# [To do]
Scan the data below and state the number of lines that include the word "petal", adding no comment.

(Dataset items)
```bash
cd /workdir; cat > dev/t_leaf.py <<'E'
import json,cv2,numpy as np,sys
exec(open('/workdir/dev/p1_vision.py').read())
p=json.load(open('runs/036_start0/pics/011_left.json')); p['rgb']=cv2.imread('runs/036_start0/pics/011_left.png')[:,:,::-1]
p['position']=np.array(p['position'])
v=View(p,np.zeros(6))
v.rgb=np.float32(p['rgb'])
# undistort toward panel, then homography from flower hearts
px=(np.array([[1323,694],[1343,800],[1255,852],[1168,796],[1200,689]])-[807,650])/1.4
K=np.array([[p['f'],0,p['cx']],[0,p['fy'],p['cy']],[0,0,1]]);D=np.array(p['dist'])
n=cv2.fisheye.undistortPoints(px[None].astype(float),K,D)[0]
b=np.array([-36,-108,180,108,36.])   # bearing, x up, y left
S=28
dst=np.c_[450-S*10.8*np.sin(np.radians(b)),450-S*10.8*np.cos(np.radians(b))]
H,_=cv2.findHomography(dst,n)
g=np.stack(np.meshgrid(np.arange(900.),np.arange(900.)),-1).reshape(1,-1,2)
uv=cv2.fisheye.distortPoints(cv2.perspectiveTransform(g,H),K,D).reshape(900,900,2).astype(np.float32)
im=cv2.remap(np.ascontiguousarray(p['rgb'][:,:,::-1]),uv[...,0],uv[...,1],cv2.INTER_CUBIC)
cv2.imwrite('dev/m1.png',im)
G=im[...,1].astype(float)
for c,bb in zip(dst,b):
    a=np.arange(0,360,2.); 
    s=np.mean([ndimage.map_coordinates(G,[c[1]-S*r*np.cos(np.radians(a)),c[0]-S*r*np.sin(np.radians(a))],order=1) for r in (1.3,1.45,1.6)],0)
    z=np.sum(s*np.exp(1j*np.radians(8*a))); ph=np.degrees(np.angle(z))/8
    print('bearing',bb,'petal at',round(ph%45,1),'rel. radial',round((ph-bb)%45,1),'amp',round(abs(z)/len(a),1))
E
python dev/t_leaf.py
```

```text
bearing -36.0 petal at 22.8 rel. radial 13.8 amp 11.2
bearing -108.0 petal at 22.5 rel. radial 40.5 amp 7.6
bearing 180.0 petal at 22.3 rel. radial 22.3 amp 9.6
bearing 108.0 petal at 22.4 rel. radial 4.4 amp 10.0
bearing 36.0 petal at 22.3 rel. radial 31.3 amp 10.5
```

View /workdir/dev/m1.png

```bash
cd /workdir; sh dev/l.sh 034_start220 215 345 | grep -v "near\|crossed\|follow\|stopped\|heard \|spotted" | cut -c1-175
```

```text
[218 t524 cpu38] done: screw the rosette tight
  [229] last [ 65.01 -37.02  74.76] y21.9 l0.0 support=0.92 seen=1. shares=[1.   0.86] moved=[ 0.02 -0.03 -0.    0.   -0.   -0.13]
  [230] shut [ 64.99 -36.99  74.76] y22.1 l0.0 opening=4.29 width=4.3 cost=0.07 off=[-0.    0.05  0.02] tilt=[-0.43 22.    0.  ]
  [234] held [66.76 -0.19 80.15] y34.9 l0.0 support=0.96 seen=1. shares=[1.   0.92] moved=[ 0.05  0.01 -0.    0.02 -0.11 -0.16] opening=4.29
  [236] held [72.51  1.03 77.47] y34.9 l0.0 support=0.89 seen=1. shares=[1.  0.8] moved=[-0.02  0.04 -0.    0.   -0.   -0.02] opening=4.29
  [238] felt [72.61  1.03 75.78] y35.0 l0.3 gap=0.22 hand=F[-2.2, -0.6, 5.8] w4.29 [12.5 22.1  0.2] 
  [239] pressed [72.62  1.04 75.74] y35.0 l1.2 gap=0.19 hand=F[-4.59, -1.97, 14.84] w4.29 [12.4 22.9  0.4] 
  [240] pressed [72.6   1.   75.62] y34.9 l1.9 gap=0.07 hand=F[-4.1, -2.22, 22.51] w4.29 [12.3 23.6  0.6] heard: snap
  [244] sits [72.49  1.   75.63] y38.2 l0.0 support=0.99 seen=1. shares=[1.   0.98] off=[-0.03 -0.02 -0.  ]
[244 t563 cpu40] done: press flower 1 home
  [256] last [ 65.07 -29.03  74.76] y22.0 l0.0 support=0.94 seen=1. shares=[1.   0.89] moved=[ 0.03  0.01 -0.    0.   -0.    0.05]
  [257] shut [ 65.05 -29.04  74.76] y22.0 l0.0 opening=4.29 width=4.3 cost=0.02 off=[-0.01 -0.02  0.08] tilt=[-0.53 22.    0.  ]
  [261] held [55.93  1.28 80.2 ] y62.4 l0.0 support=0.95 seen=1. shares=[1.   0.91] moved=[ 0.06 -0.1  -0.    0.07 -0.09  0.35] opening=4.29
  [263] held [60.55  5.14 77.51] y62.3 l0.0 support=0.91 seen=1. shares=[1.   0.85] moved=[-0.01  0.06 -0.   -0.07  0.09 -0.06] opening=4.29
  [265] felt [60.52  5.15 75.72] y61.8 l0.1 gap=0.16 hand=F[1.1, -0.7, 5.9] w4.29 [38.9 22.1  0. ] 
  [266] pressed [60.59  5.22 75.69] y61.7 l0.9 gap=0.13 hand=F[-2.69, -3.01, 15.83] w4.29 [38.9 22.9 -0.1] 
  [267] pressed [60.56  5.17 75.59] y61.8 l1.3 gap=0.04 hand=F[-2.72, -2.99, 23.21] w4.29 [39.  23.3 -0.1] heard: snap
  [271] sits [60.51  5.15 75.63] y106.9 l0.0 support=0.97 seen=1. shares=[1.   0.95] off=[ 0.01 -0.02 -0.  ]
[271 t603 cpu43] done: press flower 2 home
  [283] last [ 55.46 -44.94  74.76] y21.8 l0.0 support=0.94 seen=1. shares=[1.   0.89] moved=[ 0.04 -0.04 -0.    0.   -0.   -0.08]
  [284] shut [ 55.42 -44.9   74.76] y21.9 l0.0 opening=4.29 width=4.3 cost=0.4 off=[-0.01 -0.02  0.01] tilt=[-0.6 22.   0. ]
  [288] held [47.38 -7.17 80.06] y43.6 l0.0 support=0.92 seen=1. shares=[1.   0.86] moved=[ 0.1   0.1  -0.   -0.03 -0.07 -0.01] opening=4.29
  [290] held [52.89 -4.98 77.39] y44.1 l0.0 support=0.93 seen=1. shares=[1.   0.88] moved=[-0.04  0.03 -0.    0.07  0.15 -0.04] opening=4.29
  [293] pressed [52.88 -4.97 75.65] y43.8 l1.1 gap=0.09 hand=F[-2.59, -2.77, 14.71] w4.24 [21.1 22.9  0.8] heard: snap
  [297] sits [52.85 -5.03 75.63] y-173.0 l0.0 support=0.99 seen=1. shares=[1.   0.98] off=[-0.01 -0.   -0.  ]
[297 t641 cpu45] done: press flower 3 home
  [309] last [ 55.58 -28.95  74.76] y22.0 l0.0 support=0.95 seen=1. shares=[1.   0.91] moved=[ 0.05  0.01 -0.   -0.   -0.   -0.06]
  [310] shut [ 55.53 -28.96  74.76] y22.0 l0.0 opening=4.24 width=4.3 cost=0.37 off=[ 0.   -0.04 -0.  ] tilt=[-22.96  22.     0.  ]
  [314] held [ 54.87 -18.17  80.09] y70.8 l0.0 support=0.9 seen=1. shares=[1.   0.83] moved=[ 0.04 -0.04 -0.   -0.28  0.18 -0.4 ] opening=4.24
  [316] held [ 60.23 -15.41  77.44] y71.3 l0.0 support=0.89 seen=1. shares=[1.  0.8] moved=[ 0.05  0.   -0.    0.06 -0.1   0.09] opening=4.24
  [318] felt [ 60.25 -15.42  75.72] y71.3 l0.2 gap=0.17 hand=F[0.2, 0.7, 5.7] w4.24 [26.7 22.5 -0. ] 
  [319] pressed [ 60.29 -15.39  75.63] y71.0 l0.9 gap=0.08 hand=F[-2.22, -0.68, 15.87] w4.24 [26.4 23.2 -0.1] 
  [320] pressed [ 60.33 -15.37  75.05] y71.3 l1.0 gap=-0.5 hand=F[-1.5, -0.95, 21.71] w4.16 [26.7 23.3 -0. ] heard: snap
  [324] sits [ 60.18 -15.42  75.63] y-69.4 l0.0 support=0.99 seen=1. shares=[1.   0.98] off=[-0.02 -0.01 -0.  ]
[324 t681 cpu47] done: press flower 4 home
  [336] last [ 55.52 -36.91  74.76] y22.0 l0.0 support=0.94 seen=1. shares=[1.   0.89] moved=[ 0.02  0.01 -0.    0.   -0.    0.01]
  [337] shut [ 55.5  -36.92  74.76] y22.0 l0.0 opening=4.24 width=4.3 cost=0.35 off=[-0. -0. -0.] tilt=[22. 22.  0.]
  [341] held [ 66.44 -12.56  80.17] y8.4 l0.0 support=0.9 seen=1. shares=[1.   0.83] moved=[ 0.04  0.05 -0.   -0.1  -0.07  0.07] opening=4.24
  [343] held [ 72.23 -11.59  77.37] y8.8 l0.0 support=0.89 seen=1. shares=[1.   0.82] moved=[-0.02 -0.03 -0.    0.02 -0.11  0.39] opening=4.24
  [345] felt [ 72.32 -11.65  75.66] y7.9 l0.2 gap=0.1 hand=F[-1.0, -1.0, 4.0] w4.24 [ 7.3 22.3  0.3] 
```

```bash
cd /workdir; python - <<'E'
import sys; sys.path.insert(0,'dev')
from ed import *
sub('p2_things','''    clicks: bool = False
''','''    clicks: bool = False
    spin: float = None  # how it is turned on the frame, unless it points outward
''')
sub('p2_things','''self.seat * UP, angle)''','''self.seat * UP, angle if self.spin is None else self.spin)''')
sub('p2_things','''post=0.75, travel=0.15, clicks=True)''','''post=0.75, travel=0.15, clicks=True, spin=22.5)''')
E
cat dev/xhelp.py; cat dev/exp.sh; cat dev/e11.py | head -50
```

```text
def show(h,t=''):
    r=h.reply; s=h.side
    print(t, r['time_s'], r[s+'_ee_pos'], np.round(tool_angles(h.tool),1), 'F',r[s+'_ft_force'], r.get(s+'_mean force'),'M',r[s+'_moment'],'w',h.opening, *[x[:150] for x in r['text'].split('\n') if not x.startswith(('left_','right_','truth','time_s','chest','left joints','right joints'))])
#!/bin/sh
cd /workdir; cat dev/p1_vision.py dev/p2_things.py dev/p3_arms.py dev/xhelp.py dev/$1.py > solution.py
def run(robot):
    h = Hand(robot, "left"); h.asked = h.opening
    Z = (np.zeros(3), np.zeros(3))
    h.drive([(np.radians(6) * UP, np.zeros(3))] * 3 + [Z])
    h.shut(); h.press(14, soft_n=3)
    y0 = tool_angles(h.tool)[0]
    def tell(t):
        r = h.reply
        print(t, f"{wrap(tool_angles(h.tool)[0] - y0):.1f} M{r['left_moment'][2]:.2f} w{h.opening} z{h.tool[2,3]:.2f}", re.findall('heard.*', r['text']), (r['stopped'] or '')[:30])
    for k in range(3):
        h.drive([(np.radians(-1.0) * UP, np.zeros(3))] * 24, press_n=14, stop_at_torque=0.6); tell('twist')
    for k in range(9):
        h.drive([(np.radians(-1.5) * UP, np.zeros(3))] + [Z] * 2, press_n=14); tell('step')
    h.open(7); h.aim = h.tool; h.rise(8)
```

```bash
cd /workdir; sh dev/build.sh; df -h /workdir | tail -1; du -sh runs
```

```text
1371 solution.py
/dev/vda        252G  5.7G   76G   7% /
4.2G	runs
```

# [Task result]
6